Mark Scroggins more on polonggevity.
Obviously I'm more caught up in the megalomania of it than some.
That modulated-defensive note from LZ which Mark quotes : understandable, but not an explanation for the phenomenon. There are a lot of interesting technical problems with the 20th-cent. long poem. If the ambition & the desire outruns the supporting framework (plot, thematic development, argument, stylistic variation, etc.) the poem becomes a kind of sponge.
Trouble is, sponges are endearing. Walt Whitman wrote a sponge. There is a tremendous pressure to integrate & unify the process into a life-work.
Some lazy heat-wave thoughts: vertical/horizontal = height/breadth = refinement/capaciousness = Zuk/Olson = Dante/Shakespeare...

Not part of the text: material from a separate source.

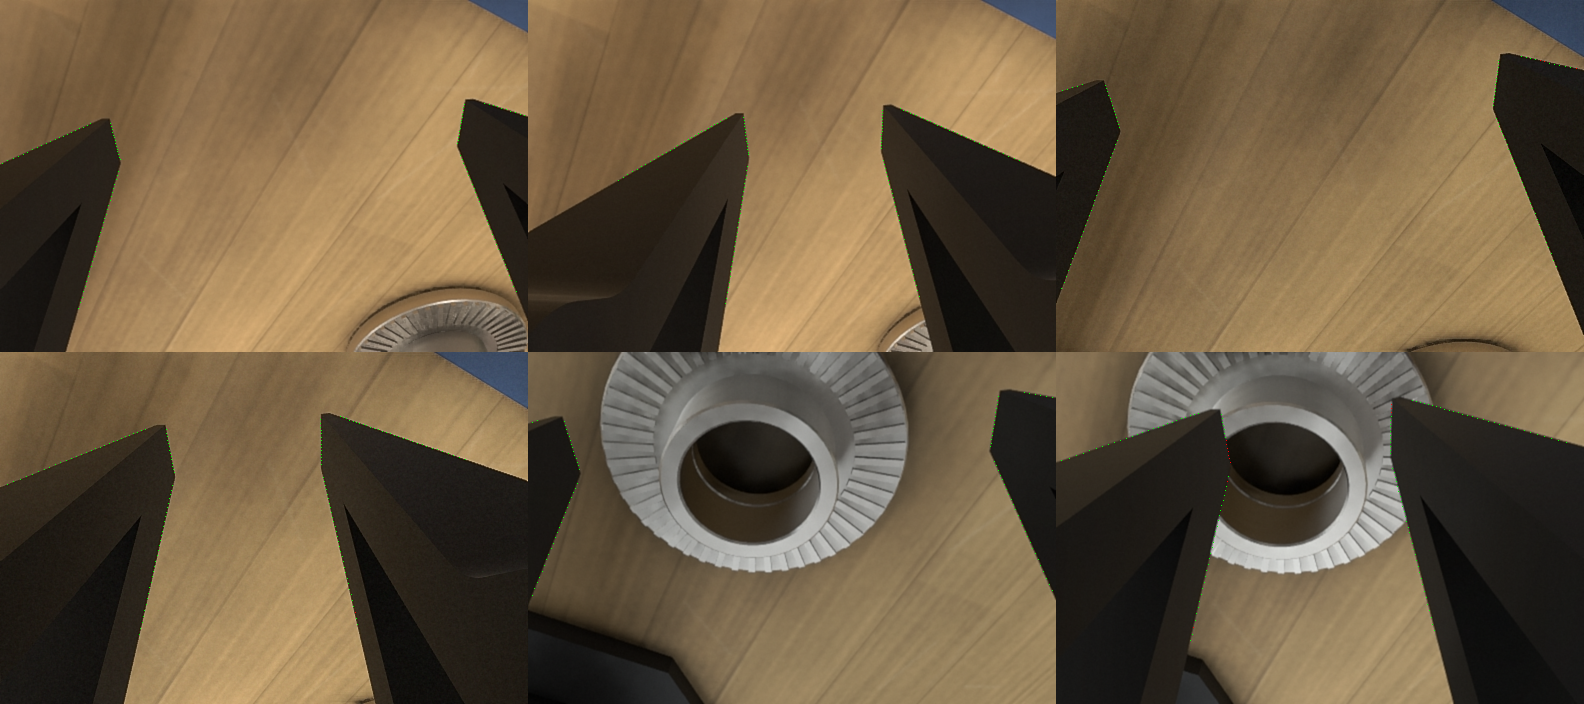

Pound's mania linked to Dante's altitude, the view of experience as an embattled uphill climb, the exile's sense that the world-economy is skewed & inimical.
Shakespeare, on the other hand, speaks from a dramaturgically-realized inner equilibrium (rooted in poetic number). Order is the norm : tragedy & comedy are interrogations of social anomaly - disturbances of an ultimate calm. The fact that he was part of an authorized royal-aristocratic theatrical pageant meant that his ironies are always couched in, moderated by, a conservative assent to traditional order.
Pound's attitude stemmed from a decisive technical problem or contradiction. His classicism/archaism, Nietzschean/pagan power-worship was applied as a literary weapon to chastise & excoriate failed (European) civilization. But the role of the Nietzschean avenger-prophet was deracinating : it uprooted Pound from his own American background. He was unable to draw on or benefit from the liberal-democratic alternative to the wasteland of decadent & war-ravaged Europe. So he ended up as zoo exhibit in Pisan cage & Washington nuthouse : fighting a war with the new democratic power which had already rendered his authoritarian allegiances irrelevant.
But then, where does that leave the "long poem"?
Olson, Zuk & WCW came up with their alternatives. Crane had already done something completely different.
We have to look long & carefully at the underlying conceptual choices, literary allegiances & attitudes of these different American writers (& others!), to even begin to consider how the "long poem" or the culture-epic could be re-designed.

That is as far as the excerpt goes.